Nonostante fino a questo momento siano stati trasmessi solamente due episodi, sembra abbastanza chiaro che il ruolo degli infetti e del Cordyceps – ovvero il fungo parassita che abbiamo conosciuto nel corso della prima stagione – sarà centrale, cercando quasi di risvegliare nello spettatore una sensazione che in molti provarono durante il lockdown dovuto al COVID-19. Eppure, nonostante la volontà di emanciparsi, non si può che tornare ai punti salienti che hanno reso The Last of Us – ed in particolar modo la sua seconda parte – quello che è. Ecco allora il bacio tra Ellie e Dina e tutto ciò che ne consegue di Future Days e quello che è forse il punto più drammatico di tutta la serie, ovvero la morte di Joel. Un momento catartico, centrale, decisivo ma che, onestamente, non è riuscito a riportare allo spettatore quel pathos vissuto nel 2020.

Il costante e continuo paragone con il videogioco ha ben poco senso e non è di certo il nostro obiettivo, soprattutto se si considera che la serie è stata rinnovata per una terza stagione, dunque è probabile che la storia di The Last of Us Parte II venga spezzettata e che queste due stagioni siano riempite di flashback e momenti del tutto originali, il che è soltanto positivo se si vuole prendere una propria strada. La sensazione è che però il videogioco sia talmente grande da pesare sulle spalle di questa trasposizione e che, anche provando a toglierselo di dosso, esso torna prepotentemente. Salvo chi non conosce la storia e la sta scoprendo grazie alla serie HBO (in Italia Sky Atlantic), non c’è videogiocatore che abbia visto Through the Valley senza sapere come sarebbe andata a finire, rendendo così tutto il resto sfondo, contorno di un piatto che noi stessi abbiamo ordinato e di cui conosciamo già il sapore.

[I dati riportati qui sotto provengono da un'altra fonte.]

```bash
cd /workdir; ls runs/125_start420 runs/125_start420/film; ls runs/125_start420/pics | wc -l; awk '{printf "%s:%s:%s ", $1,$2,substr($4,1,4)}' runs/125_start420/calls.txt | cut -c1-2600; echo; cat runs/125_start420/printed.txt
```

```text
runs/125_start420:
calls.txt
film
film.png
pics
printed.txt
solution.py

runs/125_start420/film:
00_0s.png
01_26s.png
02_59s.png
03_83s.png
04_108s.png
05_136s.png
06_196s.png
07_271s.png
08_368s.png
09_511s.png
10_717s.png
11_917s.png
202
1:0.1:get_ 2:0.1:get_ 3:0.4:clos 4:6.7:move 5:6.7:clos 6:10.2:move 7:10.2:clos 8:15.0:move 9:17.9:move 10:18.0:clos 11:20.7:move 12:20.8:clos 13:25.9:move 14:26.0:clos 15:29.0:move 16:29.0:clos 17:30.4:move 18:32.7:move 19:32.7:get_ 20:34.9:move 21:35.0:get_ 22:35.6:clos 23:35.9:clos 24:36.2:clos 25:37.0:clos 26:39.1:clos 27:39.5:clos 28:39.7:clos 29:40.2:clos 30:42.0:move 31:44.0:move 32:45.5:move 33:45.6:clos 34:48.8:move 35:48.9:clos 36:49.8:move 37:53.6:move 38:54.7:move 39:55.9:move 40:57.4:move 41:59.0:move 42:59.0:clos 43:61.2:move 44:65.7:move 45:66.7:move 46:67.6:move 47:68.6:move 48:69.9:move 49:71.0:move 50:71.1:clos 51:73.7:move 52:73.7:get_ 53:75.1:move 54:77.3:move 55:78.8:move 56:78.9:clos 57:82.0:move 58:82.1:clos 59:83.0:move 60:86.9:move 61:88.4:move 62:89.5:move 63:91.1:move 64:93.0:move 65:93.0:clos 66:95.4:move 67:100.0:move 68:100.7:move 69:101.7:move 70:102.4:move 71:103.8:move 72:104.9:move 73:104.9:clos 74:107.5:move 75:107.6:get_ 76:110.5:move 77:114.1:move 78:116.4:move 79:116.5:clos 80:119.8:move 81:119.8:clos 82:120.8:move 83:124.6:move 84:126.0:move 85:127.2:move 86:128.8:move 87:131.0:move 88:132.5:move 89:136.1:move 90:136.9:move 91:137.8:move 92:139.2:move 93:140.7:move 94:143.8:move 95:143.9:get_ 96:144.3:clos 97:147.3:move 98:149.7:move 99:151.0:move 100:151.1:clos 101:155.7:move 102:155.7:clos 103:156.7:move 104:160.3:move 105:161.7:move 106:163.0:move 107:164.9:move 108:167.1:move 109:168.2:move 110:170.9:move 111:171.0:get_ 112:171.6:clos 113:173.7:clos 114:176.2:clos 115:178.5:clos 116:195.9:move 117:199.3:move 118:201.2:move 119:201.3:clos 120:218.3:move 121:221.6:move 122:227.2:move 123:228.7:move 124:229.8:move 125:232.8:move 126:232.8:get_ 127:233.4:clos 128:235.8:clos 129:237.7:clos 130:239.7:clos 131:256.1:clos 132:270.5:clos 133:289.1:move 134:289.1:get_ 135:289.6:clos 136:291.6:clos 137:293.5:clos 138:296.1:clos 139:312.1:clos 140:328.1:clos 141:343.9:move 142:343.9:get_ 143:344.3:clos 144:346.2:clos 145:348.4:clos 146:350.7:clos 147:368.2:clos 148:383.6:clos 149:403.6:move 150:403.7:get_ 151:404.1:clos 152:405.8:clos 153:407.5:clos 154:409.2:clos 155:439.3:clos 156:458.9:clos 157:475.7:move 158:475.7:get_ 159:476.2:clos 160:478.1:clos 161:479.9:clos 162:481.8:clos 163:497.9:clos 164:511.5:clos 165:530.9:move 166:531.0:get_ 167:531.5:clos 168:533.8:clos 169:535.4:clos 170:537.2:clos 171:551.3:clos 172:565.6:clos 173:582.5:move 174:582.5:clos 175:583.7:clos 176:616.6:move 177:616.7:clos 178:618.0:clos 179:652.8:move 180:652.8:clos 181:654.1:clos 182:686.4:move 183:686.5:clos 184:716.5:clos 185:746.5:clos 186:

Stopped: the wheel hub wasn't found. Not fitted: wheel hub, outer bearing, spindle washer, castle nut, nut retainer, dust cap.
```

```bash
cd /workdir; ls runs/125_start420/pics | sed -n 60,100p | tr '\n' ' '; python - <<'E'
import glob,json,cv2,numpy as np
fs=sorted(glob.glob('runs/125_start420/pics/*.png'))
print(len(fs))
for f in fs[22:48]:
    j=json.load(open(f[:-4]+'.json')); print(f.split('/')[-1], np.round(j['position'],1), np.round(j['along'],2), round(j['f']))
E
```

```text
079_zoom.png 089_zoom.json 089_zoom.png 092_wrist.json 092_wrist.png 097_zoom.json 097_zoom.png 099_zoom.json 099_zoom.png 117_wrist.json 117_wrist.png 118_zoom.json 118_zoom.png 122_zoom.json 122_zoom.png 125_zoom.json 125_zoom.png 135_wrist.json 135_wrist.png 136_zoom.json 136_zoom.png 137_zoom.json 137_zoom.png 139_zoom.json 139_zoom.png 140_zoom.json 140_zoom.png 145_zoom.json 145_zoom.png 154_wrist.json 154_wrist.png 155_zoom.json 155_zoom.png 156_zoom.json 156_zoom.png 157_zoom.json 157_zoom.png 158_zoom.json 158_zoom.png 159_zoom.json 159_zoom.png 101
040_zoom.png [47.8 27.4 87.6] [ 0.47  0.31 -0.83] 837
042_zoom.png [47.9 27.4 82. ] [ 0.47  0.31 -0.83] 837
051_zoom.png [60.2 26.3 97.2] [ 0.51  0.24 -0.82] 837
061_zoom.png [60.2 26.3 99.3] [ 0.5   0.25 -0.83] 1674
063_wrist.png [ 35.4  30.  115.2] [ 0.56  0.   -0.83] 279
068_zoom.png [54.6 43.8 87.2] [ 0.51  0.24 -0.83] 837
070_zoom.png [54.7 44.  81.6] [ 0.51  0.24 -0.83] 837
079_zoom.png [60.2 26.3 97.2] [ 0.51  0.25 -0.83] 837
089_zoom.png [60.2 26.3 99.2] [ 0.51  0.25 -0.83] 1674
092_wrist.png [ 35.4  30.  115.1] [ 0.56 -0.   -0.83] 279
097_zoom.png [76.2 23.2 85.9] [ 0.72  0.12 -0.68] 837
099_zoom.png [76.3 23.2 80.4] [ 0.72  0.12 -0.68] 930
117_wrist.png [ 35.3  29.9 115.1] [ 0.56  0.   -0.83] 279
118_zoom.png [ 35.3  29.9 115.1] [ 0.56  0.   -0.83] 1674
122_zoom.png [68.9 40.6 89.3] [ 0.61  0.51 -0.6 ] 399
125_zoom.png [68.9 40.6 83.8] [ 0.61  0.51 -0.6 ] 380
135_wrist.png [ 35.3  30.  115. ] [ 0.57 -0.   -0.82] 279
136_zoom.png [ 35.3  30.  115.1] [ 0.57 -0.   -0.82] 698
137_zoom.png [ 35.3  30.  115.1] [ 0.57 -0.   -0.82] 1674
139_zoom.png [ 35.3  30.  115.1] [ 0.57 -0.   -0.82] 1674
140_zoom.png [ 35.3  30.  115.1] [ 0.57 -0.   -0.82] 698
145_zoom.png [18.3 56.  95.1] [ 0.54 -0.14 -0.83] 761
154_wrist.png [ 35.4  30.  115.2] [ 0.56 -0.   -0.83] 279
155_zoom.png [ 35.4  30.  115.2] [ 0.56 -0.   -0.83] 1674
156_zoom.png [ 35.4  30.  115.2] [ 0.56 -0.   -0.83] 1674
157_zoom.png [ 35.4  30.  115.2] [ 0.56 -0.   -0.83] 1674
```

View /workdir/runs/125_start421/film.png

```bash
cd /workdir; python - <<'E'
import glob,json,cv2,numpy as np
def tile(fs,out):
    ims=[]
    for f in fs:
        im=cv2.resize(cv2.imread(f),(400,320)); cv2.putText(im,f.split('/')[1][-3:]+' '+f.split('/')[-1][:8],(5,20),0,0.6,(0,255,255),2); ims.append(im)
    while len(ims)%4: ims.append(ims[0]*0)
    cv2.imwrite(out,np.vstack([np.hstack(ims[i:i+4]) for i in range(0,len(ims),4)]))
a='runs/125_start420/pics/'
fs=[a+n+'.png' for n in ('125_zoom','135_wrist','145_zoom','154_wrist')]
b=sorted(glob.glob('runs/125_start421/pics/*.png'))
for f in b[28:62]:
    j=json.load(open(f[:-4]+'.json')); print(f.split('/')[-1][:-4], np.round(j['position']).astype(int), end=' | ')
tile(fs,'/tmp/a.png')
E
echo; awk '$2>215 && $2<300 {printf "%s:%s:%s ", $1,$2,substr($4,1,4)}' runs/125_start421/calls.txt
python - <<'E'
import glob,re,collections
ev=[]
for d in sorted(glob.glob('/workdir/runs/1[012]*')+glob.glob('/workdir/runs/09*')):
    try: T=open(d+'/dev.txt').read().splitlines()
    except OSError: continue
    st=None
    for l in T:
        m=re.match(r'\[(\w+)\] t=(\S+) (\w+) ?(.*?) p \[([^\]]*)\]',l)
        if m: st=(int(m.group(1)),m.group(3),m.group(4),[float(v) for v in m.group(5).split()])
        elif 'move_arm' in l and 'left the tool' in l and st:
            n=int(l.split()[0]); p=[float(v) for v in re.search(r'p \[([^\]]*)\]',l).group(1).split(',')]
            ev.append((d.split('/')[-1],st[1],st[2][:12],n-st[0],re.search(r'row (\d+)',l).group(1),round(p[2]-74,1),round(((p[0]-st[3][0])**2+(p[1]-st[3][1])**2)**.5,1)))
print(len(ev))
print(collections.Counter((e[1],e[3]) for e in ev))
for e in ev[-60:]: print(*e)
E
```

Ecco allora che tutta la parte di lotta per la sopravvivenza contro gli infetti – dunque un punto cruciale per il nuovo corso di Druckmann – diventa quasi superfluo, quasi noioso. Ma tutto questo è giusto? Cosa avrebbero dovuto fare dunque, riportare fedelmente quasi shot by shot gli eventi del videogioco, così da dare il contentino allo spettatore affezionato e portarsi a casa la pagnotta senza problemi? No, no di certo. Il pensiero di Neil Druckmann è secondo noi non solo la quello giusto da seguire, ma anche l’unico possibile. Attenzione però a come lo si realizza, perché il rischio di finire fagocitato dall’opera stessa è molto alto.